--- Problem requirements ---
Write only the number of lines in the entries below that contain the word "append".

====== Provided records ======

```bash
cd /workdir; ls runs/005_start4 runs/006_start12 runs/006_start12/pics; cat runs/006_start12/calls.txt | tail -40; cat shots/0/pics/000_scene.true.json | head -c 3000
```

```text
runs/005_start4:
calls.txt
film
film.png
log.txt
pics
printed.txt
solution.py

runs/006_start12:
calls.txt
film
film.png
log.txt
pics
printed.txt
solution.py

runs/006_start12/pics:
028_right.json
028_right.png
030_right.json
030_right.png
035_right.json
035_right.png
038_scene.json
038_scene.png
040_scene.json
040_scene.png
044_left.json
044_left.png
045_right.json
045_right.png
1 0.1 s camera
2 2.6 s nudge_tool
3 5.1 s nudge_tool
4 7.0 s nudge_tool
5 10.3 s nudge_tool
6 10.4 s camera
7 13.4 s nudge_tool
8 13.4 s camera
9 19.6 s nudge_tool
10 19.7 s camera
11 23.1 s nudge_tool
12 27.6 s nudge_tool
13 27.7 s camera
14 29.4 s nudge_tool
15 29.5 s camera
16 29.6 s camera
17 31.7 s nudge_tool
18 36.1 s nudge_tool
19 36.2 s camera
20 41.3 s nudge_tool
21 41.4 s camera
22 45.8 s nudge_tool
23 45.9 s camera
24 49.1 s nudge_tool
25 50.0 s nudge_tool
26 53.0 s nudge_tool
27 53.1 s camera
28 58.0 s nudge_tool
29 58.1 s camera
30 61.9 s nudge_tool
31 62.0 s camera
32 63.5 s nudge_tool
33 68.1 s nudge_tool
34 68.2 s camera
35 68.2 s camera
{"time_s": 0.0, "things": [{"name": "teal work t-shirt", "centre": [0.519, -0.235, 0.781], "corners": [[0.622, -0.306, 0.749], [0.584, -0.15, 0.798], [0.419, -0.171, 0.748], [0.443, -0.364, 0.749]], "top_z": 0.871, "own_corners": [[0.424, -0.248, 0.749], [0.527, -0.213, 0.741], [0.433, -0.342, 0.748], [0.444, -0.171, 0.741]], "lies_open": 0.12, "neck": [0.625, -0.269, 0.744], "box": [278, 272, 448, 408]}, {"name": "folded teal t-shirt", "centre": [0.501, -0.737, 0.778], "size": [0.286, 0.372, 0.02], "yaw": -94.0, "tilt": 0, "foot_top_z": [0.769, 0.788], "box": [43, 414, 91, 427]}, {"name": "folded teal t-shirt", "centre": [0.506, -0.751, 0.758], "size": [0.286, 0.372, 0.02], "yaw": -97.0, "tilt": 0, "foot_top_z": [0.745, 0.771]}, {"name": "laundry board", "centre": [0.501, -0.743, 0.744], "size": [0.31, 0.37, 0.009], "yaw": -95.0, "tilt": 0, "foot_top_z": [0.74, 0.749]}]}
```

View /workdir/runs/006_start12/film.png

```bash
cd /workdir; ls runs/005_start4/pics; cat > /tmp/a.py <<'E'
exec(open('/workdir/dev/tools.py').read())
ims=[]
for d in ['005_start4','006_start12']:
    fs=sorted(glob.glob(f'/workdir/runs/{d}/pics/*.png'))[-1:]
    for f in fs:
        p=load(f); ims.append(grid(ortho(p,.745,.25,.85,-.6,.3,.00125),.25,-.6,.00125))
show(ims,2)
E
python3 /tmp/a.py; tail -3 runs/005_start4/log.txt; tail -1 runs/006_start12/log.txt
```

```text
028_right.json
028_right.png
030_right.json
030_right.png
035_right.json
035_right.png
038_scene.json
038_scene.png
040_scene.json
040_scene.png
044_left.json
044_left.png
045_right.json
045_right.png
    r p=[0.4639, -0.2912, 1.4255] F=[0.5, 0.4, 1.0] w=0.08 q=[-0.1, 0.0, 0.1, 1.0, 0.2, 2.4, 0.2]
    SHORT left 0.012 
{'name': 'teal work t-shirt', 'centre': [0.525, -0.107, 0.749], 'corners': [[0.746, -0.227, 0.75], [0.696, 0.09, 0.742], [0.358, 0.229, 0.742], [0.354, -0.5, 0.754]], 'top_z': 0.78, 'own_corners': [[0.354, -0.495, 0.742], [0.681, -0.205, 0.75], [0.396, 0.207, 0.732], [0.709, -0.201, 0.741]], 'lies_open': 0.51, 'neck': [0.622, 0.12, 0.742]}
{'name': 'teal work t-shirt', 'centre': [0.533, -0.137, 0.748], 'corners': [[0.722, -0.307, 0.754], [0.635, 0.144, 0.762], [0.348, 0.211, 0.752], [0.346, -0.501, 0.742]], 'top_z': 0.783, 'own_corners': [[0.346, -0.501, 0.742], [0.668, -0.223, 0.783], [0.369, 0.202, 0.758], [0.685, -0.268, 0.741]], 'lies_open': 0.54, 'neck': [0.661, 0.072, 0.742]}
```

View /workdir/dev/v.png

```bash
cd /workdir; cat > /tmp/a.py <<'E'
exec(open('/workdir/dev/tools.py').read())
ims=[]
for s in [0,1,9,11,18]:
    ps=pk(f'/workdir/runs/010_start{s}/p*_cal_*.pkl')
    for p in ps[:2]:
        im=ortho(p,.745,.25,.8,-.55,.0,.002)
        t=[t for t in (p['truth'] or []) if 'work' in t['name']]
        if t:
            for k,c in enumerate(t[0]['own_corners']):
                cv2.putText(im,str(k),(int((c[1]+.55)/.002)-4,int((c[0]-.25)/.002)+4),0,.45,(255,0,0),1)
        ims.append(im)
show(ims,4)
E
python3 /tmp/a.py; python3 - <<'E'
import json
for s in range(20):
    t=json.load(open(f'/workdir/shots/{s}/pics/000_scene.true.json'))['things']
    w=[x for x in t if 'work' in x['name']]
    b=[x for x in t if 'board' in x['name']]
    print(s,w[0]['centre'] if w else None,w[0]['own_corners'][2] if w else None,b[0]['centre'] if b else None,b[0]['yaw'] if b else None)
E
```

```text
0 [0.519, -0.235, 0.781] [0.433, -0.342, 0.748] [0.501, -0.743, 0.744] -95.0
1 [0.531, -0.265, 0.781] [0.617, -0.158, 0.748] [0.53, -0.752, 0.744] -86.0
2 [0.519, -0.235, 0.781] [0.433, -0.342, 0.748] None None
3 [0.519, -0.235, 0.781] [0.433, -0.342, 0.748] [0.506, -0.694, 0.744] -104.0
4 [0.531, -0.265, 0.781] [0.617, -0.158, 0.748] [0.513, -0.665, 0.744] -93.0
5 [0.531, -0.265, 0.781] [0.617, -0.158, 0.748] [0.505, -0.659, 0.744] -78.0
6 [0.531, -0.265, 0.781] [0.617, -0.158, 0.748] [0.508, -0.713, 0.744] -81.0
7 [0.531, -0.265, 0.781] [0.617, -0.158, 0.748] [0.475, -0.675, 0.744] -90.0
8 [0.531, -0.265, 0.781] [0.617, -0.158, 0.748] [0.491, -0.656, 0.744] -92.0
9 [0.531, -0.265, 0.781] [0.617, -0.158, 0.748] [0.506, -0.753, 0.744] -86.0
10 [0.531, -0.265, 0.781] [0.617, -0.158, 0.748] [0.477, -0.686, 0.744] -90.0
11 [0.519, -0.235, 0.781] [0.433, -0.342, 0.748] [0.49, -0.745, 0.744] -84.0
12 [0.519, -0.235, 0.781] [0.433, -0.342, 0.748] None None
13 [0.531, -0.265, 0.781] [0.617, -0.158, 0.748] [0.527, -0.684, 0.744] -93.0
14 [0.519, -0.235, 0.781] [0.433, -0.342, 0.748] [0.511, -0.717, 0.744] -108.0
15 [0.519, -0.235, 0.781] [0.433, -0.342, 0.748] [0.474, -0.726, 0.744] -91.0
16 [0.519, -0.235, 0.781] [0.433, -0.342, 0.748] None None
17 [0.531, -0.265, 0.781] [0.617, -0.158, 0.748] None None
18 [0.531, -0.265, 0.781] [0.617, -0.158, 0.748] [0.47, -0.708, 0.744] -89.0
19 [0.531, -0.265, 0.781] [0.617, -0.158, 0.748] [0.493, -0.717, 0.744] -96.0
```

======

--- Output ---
2